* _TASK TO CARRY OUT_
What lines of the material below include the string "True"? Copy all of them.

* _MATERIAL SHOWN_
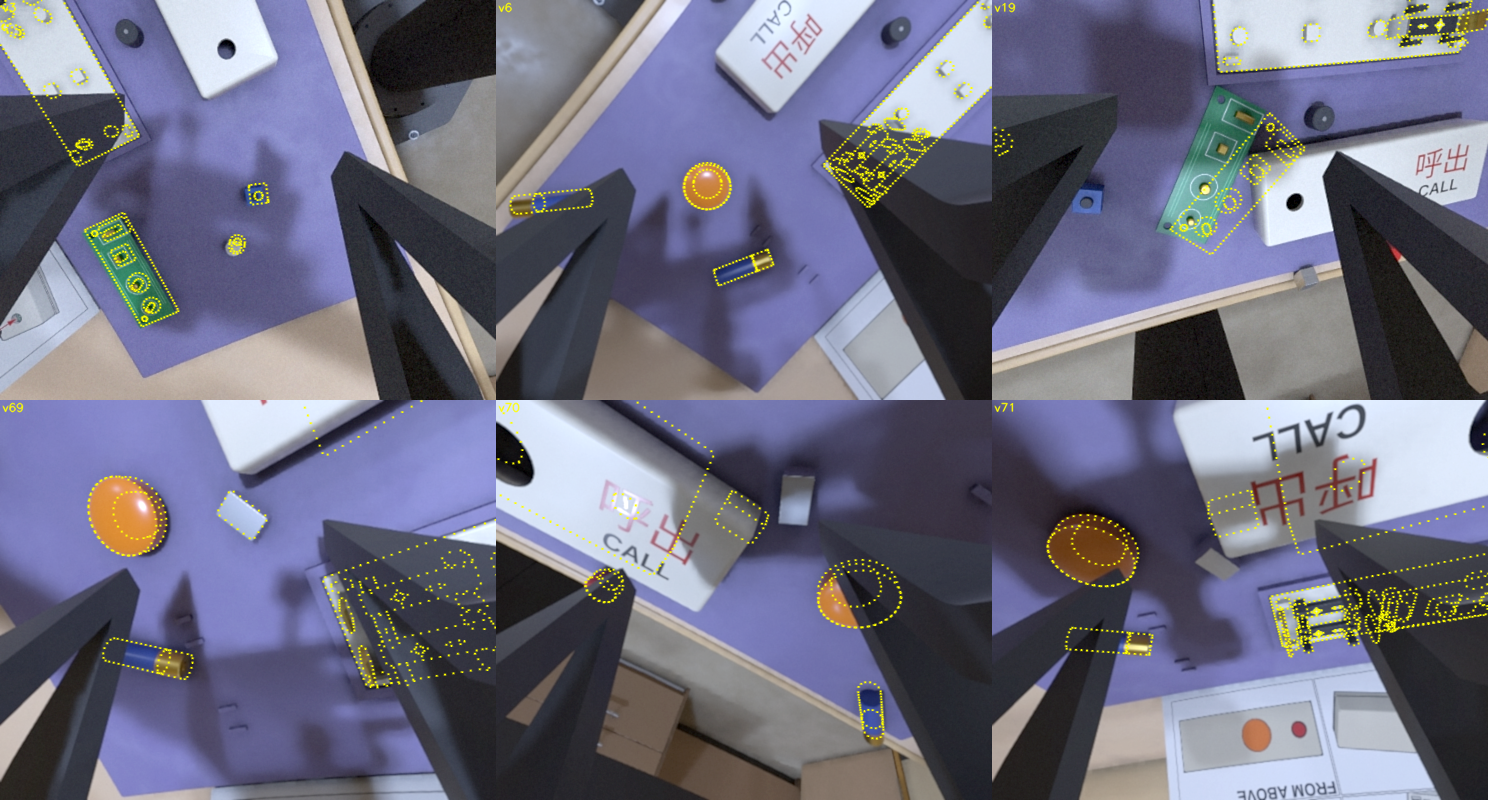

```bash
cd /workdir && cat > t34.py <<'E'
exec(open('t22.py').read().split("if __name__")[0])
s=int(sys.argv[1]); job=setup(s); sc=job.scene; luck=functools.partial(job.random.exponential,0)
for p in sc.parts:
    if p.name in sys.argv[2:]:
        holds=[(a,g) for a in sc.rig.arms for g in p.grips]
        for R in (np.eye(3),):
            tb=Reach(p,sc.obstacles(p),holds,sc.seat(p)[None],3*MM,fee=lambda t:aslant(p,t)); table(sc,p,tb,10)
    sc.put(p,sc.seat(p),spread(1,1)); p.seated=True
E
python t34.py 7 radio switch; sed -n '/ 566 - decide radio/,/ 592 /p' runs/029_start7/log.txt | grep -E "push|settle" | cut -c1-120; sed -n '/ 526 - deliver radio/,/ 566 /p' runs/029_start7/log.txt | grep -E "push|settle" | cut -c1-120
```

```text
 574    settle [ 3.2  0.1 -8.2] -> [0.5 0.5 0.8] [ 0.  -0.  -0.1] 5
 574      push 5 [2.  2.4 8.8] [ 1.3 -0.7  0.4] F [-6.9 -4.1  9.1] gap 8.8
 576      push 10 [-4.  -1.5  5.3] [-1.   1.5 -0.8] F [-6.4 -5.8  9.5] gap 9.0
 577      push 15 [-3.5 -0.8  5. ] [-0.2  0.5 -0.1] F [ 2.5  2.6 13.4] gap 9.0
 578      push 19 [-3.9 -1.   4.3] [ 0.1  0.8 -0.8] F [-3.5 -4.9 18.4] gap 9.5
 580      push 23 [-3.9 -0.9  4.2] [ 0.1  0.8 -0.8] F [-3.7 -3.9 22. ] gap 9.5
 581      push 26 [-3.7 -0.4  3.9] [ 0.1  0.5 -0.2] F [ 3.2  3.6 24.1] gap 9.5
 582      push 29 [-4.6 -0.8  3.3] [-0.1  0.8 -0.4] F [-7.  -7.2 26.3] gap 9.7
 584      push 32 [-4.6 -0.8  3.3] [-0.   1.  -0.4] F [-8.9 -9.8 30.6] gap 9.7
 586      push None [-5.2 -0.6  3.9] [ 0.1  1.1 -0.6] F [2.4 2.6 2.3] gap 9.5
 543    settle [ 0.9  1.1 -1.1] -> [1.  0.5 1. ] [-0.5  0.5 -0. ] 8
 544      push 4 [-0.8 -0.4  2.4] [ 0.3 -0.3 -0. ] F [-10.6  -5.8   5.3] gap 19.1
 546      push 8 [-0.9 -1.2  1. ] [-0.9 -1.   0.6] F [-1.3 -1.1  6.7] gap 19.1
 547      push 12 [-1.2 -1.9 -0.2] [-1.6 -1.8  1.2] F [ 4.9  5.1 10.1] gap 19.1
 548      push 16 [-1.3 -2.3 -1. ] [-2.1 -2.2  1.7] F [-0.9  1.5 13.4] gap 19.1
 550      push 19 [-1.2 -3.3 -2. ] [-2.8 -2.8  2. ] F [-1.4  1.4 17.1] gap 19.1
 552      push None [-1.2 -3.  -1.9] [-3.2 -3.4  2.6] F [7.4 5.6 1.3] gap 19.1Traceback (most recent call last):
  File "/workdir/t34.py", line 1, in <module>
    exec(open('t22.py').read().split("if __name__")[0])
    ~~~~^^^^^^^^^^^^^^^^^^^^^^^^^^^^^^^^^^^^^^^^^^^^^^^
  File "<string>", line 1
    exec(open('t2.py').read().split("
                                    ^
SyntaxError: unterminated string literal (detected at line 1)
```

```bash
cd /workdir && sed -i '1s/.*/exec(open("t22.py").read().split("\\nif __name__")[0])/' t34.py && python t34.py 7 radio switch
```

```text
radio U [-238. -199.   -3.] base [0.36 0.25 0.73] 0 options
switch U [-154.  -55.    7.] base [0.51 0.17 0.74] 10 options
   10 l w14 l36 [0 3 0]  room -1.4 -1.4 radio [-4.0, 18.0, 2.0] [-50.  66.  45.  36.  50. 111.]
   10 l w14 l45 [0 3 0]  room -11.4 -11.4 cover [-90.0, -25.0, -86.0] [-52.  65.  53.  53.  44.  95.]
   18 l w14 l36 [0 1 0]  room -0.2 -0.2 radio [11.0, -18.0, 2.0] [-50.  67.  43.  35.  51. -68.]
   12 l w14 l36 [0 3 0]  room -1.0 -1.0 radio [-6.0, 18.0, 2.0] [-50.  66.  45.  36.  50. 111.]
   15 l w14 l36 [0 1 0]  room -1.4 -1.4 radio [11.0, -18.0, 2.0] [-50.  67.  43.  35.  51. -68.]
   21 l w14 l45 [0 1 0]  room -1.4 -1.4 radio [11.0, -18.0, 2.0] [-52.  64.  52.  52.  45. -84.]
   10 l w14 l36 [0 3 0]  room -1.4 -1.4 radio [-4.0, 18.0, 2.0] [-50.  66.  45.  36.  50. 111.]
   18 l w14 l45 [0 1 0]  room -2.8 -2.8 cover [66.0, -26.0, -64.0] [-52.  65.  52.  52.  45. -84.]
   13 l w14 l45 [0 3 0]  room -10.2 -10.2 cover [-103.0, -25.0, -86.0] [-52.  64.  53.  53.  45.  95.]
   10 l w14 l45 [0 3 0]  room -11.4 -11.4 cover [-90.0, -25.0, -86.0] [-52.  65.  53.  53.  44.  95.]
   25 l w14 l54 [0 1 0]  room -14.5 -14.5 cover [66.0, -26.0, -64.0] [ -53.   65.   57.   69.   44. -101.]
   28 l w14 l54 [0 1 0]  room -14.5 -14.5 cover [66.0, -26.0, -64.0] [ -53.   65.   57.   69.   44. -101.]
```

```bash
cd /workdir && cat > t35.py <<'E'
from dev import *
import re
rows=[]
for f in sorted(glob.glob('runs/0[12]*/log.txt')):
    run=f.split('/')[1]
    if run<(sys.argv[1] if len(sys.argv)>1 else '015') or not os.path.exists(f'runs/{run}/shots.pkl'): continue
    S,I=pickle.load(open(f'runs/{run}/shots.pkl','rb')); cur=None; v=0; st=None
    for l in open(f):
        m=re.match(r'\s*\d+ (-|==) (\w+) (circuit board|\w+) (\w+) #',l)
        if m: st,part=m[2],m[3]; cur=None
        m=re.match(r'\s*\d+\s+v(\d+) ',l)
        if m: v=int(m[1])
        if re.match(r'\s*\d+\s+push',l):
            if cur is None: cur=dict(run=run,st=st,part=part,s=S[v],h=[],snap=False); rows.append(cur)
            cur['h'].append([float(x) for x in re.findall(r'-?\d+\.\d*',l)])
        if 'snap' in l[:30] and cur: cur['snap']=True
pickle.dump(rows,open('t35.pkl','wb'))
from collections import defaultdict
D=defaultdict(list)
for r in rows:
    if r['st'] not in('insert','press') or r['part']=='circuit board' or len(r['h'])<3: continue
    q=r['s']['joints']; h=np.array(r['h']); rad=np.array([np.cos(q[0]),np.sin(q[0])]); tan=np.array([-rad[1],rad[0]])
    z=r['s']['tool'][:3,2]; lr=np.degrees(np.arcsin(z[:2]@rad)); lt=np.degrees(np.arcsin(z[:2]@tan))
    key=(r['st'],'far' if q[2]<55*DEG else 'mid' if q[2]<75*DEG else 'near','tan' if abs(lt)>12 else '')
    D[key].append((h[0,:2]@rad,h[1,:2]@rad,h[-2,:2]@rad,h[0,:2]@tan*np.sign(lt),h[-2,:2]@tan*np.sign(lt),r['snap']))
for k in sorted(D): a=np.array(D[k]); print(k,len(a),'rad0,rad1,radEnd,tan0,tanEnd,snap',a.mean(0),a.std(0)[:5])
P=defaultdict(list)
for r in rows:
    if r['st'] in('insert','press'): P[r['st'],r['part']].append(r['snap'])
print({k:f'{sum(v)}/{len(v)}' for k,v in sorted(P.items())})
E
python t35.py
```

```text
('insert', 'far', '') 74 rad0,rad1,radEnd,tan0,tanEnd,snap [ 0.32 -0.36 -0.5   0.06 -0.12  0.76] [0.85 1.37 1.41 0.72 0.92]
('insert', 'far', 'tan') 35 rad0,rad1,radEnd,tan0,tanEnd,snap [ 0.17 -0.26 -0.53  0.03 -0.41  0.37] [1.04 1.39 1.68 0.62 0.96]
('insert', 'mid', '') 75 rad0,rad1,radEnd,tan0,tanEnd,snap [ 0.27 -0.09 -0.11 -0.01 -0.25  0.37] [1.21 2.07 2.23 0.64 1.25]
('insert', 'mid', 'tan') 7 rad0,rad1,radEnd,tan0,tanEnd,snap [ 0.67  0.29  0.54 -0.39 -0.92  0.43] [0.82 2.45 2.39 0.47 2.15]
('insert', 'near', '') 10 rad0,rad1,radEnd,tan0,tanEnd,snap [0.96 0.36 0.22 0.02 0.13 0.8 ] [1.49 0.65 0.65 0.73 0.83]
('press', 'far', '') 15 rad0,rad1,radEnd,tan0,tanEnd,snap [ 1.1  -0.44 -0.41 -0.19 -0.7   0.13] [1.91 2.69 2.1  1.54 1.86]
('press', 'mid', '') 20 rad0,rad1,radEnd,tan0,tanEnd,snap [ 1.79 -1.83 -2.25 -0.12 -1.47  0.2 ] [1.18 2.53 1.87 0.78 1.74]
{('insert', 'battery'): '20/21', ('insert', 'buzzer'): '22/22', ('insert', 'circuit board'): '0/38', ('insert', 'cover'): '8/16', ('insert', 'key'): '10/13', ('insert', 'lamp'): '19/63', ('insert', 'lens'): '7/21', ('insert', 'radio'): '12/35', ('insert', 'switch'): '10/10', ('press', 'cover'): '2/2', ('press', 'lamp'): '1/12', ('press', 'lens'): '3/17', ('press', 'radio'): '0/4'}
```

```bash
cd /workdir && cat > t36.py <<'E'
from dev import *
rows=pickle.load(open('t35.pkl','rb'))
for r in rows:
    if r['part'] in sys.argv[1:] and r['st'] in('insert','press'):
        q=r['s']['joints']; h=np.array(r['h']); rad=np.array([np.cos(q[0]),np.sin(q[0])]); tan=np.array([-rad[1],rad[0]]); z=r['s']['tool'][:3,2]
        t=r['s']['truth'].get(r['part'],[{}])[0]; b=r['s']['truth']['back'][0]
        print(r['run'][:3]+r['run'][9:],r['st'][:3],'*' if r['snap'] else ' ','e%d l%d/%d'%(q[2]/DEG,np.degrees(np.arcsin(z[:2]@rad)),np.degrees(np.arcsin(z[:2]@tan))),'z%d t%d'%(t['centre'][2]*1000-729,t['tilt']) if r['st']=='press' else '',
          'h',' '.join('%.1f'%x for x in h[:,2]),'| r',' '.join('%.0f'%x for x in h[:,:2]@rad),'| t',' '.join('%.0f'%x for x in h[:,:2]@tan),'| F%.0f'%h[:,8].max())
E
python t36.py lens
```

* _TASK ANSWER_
    sc.put(p,sc.seat(p),spread(1,1)); p.seated=True
        if 'snap' in l[:30] and cur: cur['snap']=True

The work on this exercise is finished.